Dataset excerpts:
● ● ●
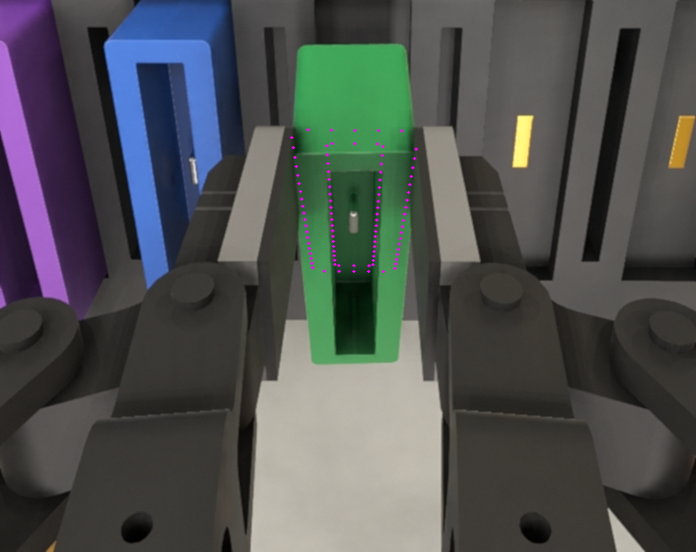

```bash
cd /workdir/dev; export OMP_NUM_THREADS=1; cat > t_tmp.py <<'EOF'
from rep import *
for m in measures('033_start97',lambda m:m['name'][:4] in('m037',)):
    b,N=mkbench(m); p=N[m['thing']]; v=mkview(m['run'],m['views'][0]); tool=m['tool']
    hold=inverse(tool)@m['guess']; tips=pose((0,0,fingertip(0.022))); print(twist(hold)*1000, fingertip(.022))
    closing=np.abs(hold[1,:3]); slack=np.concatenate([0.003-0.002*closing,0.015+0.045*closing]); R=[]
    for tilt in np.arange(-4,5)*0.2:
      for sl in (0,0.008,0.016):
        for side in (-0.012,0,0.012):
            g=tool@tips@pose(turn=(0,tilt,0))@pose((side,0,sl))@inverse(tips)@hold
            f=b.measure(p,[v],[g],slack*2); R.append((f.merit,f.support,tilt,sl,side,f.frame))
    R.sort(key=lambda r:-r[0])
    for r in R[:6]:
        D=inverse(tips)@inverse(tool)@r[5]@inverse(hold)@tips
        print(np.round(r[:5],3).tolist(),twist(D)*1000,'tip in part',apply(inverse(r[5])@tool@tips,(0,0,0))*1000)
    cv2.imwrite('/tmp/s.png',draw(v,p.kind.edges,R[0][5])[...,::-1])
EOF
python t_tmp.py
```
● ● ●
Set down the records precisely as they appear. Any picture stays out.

```bash
cd /workdir/dev; export OMP_NUM_THREADS=1; cat > t_tmp.py <<'EOF'
from rep import *
for m in measures('033_start97',lambda m:m['name'][:4] in('m037',)):
    b,N=mkbench(m); p=N[m['thing']]; v=mkview(m['run'],m['views'][0]); tool=m['tool']
    hold=inverse(tool)@m['guess']; tips=pose((0,0,fingertip(0.022))); print(twist(hold)*1000, fingertip(.022))
    closing=np.abs(hold[1,:3]); slack=np.concatenate([0.003-0.002*closing,0.015+0.045*closing]); R=[]
    for tilt in np.arange(-4,5)*0.2:
      for sl in (0,0.008,0.016):
        for side in (-0.012,0,0.012):
            g=tool@tips@pose(turn=(0,tilt,0))@pose((side,0,sl))@inverse(tips)@hold
            f=b.measure(p,[v],[g],slack*2); R.append((f.merit,f.support,tilt,sl,side,f.frame))
    R.sort(key=lambda r:-r[0])
    for r in R[:6]:
        D=inverse(tips)@inverse(tool)@r[5]@inverse(hold)@tips
        print(np.round(r[:5],3).tolist(),twist(D)*1000,'tip in part',apply(inverse(r[5])@tool@tips,(0,0,0))*1000)
    cv2.imwrite('/tmp/s.png',draw(v,p.kind.edges,R[0][5])[...,::-1])
EOF
python t_tmp.py
```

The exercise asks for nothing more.